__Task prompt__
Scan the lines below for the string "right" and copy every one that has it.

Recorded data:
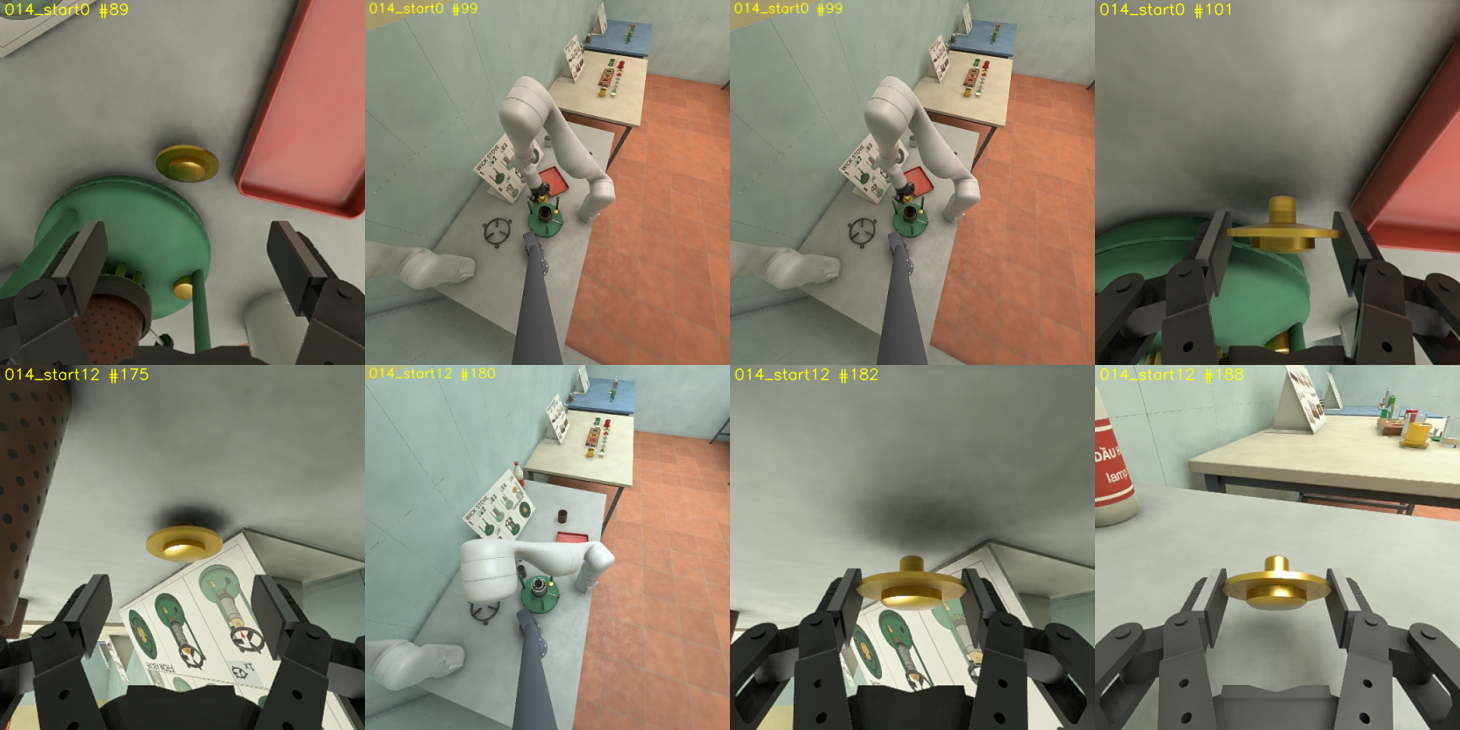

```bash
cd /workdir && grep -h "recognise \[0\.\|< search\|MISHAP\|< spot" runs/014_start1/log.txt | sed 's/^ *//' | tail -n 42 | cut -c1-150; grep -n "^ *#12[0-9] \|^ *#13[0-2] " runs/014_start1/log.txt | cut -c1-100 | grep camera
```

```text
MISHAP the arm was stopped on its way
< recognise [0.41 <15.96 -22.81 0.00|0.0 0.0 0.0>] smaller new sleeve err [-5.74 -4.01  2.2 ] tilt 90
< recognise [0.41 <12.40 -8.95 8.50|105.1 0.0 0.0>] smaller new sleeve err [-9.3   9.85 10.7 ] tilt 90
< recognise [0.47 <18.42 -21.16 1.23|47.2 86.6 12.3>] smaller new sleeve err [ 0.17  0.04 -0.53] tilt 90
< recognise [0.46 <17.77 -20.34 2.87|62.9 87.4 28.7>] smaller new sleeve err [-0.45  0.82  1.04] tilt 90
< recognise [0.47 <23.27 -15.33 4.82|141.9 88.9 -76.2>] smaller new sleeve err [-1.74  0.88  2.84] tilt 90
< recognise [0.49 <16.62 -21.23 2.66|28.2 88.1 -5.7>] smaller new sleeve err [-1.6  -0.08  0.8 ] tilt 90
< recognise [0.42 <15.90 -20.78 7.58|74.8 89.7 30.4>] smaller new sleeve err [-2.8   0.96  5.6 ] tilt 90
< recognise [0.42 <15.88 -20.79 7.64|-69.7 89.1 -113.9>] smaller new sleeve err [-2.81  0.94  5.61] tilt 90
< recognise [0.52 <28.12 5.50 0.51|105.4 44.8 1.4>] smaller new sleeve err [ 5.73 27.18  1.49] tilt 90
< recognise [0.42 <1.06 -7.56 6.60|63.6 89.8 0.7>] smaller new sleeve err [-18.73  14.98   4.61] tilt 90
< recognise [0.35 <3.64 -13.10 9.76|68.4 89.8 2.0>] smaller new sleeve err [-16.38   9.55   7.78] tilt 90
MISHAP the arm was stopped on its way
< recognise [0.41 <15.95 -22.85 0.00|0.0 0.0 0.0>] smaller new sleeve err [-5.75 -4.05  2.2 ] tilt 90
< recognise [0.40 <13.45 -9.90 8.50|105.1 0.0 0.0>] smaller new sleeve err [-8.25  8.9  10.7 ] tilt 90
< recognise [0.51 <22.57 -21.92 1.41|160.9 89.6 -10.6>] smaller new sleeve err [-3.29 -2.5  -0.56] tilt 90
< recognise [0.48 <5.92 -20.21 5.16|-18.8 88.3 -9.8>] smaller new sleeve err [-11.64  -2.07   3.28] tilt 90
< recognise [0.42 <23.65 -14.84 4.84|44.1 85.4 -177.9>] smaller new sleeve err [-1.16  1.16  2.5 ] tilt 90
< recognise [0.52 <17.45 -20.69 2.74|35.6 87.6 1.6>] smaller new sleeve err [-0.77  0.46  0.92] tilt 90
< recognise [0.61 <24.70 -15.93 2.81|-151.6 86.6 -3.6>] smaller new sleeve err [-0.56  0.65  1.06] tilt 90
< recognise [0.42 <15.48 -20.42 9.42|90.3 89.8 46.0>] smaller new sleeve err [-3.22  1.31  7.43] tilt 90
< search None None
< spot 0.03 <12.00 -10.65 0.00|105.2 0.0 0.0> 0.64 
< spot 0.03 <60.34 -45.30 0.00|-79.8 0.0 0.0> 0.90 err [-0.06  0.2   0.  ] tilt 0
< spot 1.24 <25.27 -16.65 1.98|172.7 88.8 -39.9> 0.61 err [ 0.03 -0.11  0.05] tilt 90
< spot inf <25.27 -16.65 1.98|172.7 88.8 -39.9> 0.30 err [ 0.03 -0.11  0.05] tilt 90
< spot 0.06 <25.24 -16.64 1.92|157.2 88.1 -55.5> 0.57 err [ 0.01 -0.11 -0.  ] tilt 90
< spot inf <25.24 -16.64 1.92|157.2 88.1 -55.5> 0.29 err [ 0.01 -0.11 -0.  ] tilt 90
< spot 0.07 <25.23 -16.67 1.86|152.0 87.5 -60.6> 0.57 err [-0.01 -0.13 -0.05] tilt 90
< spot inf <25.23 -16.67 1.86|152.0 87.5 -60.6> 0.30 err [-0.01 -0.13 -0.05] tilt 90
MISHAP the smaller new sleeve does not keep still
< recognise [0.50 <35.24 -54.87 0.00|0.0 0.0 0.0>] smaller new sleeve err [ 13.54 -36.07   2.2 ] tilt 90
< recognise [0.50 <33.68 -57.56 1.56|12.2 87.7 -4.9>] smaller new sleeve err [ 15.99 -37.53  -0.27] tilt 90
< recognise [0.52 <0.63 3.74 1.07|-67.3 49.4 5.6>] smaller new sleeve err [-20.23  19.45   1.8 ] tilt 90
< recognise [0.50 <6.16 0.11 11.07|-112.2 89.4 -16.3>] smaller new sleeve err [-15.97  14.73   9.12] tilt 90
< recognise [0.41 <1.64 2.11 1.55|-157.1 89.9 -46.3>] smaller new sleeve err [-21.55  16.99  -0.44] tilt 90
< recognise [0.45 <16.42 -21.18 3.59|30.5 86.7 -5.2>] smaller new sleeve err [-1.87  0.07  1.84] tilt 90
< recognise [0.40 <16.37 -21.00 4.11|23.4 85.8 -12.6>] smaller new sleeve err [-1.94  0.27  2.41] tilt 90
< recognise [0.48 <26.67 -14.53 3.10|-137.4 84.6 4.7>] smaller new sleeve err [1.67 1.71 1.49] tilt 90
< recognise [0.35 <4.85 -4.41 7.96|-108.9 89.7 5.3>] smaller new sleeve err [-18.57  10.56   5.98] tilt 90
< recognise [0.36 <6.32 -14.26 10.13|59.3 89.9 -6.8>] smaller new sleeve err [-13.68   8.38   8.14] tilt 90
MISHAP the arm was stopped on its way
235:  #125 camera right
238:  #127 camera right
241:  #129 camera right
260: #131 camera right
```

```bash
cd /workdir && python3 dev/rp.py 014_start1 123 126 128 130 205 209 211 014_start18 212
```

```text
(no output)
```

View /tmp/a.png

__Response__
235:  #125 camera right
238:  #127 camera right
241:  #129 camera right
260: #131 camera right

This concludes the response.